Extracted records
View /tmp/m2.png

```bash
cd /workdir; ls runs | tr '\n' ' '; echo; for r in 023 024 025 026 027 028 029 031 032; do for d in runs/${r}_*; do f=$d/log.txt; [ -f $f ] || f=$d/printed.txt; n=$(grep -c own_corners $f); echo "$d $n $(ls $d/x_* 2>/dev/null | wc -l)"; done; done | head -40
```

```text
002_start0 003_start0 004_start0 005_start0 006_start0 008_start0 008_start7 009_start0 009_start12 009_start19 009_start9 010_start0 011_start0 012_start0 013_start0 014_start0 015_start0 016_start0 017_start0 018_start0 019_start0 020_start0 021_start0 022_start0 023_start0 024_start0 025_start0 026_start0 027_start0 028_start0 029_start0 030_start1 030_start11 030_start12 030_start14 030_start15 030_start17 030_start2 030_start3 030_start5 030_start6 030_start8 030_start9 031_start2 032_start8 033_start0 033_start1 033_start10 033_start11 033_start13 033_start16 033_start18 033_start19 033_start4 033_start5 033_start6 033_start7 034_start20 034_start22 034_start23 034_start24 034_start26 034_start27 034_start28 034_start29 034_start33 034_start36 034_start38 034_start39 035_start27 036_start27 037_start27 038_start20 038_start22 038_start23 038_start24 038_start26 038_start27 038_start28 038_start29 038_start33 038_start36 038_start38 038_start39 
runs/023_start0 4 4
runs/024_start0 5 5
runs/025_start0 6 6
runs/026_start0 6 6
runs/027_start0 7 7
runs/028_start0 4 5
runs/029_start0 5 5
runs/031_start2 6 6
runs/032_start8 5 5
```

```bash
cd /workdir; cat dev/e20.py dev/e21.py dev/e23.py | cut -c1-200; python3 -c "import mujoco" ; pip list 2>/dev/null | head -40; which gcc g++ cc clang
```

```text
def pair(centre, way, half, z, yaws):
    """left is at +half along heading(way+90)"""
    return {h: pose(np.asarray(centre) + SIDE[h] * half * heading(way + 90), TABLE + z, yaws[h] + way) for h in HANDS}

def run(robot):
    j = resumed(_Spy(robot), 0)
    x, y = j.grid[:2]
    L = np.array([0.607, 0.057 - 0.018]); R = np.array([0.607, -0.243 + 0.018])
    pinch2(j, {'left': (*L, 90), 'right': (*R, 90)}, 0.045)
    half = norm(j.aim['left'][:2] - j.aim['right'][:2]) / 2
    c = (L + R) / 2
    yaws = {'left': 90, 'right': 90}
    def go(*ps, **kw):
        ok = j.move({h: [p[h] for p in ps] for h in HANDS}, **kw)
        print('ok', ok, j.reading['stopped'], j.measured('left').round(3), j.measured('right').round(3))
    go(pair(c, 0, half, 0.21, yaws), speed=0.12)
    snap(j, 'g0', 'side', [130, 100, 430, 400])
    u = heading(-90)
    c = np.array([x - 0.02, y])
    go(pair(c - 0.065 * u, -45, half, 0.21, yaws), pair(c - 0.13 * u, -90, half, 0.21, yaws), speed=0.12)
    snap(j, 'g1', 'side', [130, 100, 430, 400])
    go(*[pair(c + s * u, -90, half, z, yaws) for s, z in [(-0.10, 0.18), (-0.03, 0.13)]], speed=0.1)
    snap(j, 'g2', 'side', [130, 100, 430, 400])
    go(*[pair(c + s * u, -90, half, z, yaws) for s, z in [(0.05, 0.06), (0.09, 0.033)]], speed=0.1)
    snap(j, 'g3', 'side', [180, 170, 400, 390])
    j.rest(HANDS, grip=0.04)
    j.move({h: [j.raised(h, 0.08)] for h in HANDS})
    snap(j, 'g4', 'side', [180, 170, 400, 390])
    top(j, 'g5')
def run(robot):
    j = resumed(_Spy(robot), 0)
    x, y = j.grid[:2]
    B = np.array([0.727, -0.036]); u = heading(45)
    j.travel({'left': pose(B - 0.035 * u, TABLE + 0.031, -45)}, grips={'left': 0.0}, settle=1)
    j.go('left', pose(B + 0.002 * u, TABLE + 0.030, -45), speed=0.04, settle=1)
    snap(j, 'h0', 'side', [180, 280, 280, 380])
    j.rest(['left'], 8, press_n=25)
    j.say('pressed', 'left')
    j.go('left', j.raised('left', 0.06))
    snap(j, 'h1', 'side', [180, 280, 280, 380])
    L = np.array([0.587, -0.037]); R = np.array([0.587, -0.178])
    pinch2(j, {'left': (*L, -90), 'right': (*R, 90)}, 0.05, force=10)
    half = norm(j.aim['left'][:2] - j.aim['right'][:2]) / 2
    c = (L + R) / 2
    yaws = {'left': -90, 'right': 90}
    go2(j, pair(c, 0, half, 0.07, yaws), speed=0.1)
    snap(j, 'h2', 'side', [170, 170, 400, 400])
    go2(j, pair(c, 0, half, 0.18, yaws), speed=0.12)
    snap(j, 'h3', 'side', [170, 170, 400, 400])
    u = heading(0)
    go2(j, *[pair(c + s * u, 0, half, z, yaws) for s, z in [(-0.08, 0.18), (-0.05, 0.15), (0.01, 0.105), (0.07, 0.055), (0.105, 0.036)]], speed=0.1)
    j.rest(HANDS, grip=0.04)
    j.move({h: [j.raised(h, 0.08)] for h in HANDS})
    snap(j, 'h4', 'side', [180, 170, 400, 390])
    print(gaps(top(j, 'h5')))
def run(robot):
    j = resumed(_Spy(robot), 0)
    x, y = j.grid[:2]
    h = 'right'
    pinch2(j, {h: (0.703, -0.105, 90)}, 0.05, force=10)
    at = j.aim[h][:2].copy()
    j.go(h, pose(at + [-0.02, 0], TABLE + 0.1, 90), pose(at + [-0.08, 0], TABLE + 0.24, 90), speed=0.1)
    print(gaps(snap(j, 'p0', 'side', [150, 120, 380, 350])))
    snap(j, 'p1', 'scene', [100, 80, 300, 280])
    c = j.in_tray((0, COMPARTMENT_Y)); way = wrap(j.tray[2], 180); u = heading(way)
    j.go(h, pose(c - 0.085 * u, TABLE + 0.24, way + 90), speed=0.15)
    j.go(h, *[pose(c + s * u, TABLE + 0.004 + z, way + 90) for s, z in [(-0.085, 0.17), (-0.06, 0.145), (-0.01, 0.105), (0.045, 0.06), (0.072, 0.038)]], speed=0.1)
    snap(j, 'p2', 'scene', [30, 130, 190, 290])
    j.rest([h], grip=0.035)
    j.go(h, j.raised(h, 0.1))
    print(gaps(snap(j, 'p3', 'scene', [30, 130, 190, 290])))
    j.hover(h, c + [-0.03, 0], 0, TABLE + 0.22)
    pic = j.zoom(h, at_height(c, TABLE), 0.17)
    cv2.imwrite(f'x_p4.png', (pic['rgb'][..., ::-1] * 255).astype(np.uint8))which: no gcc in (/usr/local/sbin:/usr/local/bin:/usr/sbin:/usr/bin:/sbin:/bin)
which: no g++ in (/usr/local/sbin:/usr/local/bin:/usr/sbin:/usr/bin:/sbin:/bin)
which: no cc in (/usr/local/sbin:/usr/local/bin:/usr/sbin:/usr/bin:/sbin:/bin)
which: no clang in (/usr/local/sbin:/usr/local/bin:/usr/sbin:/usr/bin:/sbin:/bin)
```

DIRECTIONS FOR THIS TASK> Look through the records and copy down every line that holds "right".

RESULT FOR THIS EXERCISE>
    pinch2(j, {'left': (*L, 90), 'right': (*R, 90)}, 0.045)
    half = norm(j.aim['left'][:2] - j.aim['right'][:2]) / 2
    yaws = {'left': 90, 'right': 90}
        print('ok', ok, j.reading['stopped'], j.measured('left').round(3), j.measured('right').round(3))
    pinch2(j, {'left': (*L, -90), 'right': (*R, 90)}, 0.05, force=10)
    half = norm(j.aim['left'][:2] - j.aim['right'][:2]) / 2
    yaws = {'left': -90, 'right': 90}
    h = 'right'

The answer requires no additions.